9. Fair values of financial instruments

The Company discloses fair value information for most on- and off-balance
sheet financial instruments for which it is practicable to estimate that
value. Fair values of life insurance obligations and all non-financial
instruments, such as deferred acquisition costs are excluded.

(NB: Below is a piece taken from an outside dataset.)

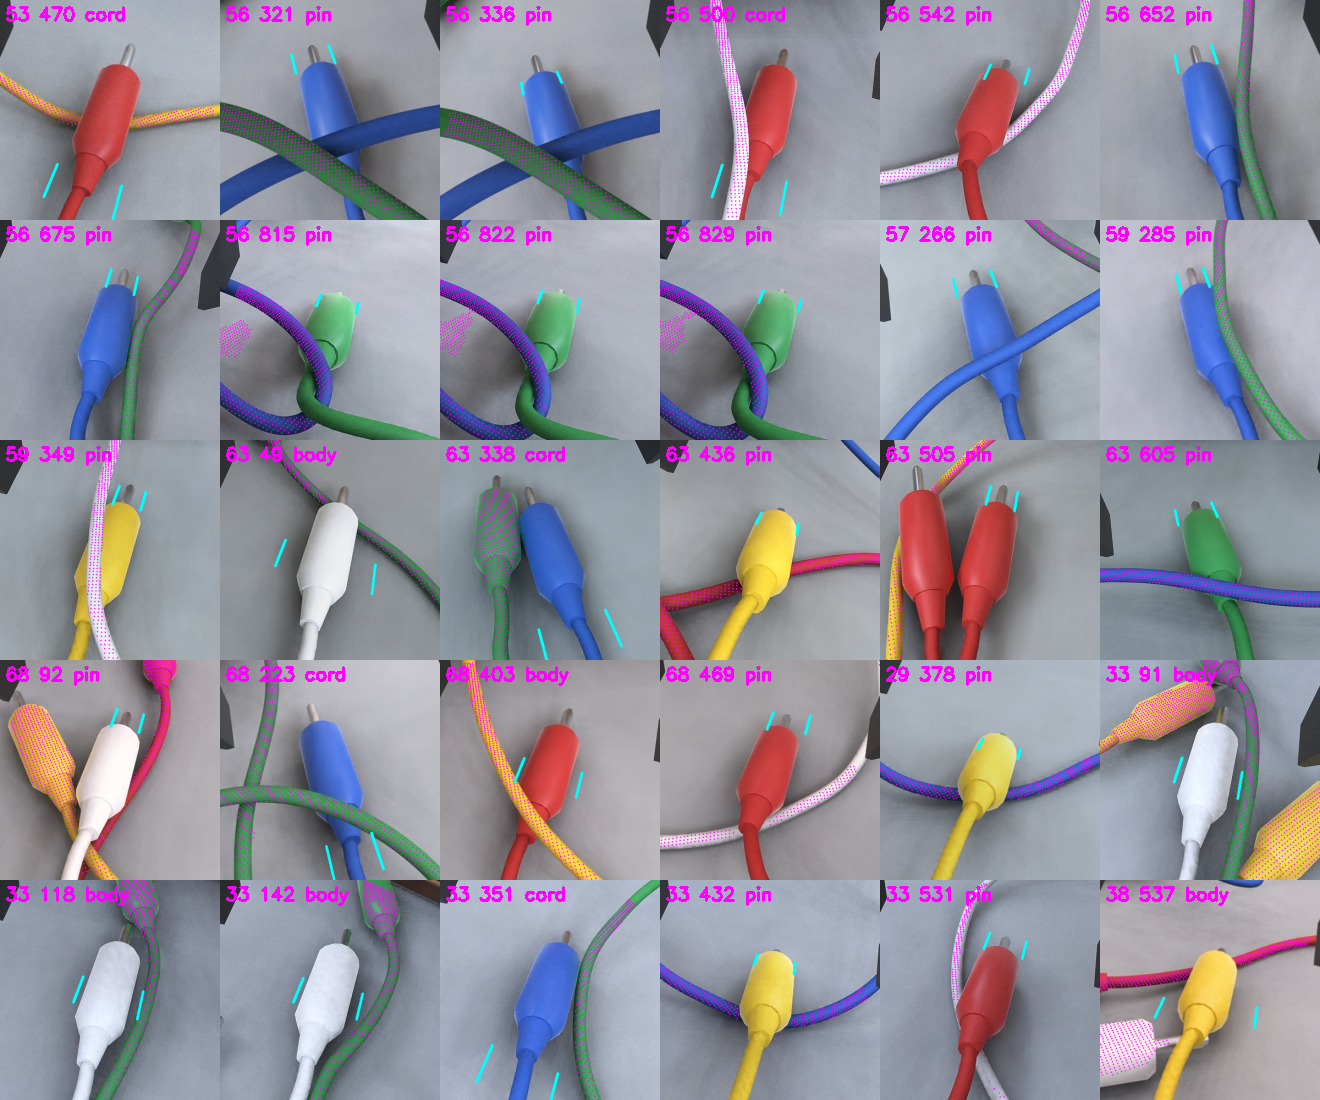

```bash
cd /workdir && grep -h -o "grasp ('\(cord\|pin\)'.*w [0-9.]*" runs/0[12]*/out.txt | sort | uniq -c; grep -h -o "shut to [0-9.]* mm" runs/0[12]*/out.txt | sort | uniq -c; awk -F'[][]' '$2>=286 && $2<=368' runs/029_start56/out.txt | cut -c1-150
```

Off-balance sheet intangible assets, such as the value of the field force,
are also excluded. Management believes the value of excluded assets and
liabilities is significant. The fair value of the Company, therefore,
cannot be estimated by aggregating the amounts presented.



1998 1997

Carrying Fair Carrying Fair
Financial Assets Value Value Value Value


Investments:
Fixed maturities (Note 2):
Held to maturity $ 7,964,114 $ 8,420,035 $ 9,315,450 $ 9,743,410
Available for sale 13,613,139 13,613,139 12,876,694 12,876,694
Mortgage loans on
real estate (Note 2) 3,505,458 3,745,617 3,618,647 3,808,570
Other:
Equity securities (Note 2) 3,158 3,158 3,361 3,361
Derivative financial
Instruments (Note 8) 41,161 47,680 36,332 30,665
Other 28,872 28,872 82,347 85,383
Cash and cash
equivalents (Note 1) 22,453 22,453 19,686 19,686
Separate account assets (Note 1) 27,349,401 27,349,401 23,214,504 23,214,504


IDS LIFE INSURANCE COMPANY
NOTES TO CONSOLIDATED FINANCIAL STATEMENTS (continued)
($ thousands)

9. Fair values of financial instruments (continued)



1998 1997

Carrying Fair Carrying Fair
Financial Liabilities Value Value Value Value


Future policy benefits for
fixed annuities $19,855,203 $19,144,838 $20,731,052 $19,882,302
Derivative financial
instruments (Note 8) 10,526 84,539 89 45,685
Separate account liabilities 25,005,732 24,179,115 21,488,282 20,707,620


At December 31, 1998 and 1997, the carrying amount and fair value of
future policy benefits for fixed annuities exclude life
insurance-related contracts carried at $1,226,985 and $1,185,155,
respectively, and policy loans of $90,115 and $93,540, respectively.
The fair value of these benefits is based on the status of the
annuities at December 31, 1998 and 1997. The fair value of deferred
annuities is estimated as the carrying amount less any applicable
surrender charges and related loans. The fair value for annuities in
non-life contingent payout status is estimated as the present value of
projected benefit payments at rates appropriate for contracts issued
in 1998 and 1997.

At December 31, 1998 and 1997, the fair value of liabilities related to
separate accounts is estimated as the carrying amount less any applicable
surrender charges and less variable insurance contracts carried at
$2,343,669 and $1,726,222, respectively.